As far as my research has gone, the recent implementation of dependencies and timelines still fails to address the needs of content managers. Throughout my searches for a workable solution, I’ve seen this scenario posted for years on the Asana boards and elsewhere:
“I have a parent task for a content project, dated with the desired publication day. Each subtask requires a given time frame in the process, also dated with the necessary completion date. When a subtask is delayed, or when the publication itself is delayed, I would like the dates of each subtask to advance into the future with the parent task, preserving the time frame for each.”
Every time, the proposed solutions are a paid integration like InstaGantt (an absolute UX nightmare) or some really kludgy workflow that clutters the project board. My org maintains business Asana accounts, but limits integrations.
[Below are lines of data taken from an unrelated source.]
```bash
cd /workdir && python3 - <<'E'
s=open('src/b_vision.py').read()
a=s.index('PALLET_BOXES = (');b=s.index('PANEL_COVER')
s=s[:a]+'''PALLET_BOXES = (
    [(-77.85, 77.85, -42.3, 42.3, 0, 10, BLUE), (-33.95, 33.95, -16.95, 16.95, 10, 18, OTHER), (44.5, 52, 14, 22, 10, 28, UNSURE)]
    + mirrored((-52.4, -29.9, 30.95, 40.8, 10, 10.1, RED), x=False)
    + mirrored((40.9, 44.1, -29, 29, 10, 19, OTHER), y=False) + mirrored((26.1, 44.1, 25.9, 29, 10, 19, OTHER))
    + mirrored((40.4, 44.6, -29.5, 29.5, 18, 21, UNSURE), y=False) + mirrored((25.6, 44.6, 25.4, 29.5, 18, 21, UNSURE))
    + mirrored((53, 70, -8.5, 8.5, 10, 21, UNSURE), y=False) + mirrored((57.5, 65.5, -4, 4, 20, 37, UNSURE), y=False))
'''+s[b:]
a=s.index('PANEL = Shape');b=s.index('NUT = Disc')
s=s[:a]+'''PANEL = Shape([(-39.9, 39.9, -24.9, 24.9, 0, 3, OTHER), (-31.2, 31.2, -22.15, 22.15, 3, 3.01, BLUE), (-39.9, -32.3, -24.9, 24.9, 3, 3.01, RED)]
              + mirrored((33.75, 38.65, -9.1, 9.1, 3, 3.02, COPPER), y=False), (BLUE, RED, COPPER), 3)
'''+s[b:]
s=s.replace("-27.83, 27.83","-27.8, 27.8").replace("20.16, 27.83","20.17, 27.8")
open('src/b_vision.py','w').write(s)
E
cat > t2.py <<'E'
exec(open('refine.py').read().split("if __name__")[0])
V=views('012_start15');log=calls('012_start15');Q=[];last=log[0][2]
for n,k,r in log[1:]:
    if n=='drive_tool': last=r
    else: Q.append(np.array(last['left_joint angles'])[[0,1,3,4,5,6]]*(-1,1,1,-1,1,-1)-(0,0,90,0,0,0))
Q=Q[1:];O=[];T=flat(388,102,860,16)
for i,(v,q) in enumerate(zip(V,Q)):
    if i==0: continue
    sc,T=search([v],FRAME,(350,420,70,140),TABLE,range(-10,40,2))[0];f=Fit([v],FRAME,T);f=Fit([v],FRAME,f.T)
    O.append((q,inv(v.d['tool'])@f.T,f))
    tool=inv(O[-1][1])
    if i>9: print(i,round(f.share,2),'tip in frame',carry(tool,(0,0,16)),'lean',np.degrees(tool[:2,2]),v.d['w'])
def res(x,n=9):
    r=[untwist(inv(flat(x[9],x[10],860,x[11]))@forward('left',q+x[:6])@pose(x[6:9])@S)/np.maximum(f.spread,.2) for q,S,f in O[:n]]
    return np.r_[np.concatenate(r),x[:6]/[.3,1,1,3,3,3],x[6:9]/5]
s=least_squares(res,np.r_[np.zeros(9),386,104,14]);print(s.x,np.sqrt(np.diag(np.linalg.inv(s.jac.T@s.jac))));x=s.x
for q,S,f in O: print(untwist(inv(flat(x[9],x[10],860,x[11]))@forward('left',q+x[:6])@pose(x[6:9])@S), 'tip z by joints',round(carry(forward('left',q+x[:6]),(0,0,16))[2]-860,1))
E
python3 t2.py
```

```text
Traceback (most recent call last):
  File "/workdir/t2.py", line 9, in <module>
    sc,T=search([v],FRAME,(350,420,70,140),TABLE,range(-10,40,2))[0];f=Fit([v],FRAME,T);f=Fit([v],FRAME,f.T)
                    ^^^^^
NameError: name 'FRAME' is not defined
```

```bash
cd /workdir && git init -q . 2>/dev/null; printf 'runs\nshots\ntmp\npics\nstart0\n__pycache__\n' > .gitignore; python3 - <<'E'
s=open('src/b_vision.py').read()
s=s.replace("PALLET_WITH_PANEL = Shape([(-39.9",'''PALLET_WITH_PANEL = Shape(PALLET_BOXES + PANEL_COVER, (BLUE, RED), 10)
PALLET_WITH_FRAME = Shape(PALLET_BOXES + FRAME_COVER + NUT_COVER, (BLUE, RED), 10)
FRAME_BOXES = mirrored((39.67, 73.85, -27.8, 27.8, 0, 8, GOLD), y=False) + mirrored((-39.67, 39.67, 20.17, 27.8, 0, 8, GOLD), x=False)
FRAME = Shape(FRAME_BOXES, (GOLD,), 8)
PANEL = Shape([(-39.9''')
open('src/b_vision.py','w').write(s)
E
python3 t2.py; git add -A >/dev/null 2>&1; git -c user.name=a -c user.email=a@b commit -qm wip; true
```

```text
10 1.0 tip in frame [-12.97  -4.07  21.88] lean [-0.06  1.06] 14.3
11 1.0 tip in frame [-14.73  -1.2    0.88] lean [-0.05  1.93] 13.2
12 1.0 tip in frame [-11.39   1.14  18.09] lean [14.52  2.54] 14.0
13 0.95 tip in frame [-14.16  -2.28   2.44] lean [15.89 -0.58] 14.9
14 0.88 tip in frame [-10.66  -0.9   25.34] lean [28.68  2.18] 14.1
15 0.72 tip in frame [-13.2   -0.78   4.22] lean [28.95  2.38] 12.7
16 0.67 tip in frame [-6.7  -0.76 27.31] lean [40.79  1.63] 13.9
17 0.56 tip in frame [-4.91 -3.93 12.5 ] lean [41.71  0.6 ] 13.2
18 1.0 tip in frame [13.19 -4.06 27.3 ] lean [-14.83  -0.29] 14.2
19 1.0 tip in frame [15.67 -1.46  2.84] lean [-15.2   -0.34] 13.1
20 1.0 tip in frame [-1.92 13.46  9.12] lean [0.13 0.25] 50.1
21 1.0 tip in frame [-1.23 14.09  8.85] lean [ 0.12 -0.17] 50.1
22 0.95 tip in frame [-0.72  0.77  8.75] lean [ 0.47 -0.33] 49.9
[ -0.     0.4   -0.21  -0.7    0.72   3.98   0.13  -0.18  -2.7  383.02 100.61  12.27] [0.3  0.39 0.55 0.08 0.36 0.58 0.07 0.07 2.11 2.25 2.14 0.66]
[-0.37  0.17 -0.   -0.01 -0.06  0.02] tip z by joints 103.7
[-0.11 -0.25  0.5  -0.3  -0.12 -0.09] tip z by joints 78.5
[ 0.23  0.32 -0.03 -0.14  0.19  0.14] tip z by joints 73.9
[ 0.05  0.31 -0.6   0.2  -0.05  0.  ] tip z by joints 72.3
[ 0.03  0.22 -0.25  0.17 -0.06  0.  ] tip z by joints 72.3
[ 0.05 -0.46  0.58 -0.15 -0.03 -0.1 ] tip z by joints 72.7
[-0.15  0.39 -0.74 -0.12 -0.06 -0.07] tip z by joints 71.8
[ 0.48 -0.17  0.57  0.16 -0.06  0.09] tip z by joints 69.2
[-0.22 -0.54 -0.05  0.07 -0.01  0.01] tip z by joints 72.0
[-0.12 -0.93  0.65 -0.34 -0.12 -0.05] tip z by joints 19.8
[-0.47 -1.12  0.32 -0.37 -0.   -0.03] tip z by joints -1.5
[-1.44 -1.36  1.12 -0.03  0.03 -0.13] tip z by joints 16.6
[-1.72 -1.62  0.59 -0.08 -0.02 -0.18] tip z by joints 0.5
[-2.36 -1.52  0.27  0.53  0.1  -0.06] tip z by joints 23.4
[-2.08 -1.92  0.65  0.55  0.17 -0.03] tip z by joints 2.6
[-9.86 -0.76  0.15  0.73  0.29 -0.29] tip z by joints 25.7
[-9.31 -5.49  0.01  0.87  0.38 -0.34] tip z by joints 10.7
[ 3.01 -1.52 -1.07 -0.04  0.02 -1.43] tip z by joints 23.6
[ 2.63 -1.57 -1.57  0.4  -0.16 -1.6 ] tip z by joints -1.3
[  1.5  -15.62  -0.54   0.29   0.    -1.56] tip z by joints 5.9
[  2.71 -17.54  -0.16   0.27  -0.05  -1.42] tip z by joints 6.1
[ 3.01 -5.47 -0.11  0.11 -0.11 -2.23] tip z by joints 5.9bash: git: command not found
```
I would like for the content calendar view to be actually informative as to the anticipated publication dates, not littered with every step in the process, for which the suggested solution in one thread was to create a separate project just for the subtask display.
Dependencies, as I understand it, in their current form are limited to chains of 30 or less. I dearly wish there were only 30 subtasks to publishing a paper, but alas. Putting the limit aside, apparently subtasks only show up in the Timeline if you tag them to a particular project. Why can’t these simply be viewed with an accordion dropdown under the parent task in Timeline view?
Having to manually click the tiny button in Task Details for each subtask, click the dropdown to tag it to a separate project just for subtasks to avoid cluttering the calendar, click the dependency button, search for the dependent subtask (the suggestions seem to be in no particular order, and it would be nice if it offered the task above by default) is simply awful UX. Then, since there seems to be no shortcut to advance to the next subtask, one must manually click out of the subtask and repeat the process.
Repeating this for each of 50+ subtasks is not a good use of time. Adding insult to injury is the Timeline view requirement for date shifting. Does Asana realistically think contractors, guest contributors, and teammates will remember to do this? Again, UX suffers as one must manually drag the project forward in time, which in our use case can be months.
The bare minimum workflow for content calendar needs is as follows:
- Create templates for different types of publications.
- Select a template, name it, and select a publish date.
- Have subtasks with assignees automatically populate with dates calculated from the publish date.
- Be able to re-schedule subtasks by moving the publish date either forwards or backwards in time. A nice-to-have would be limiting useable dates to business days only.
It took me 20 minutes to set this up in Smartsheet, which I haven’t used since my previous job.
Since Asana markets itself as a tool for managing complex content calendars, I would really like to see an implementation of date dependencies that reflects the real-world needs of content managers, who have been describing this exact and relatively simple scenario for years.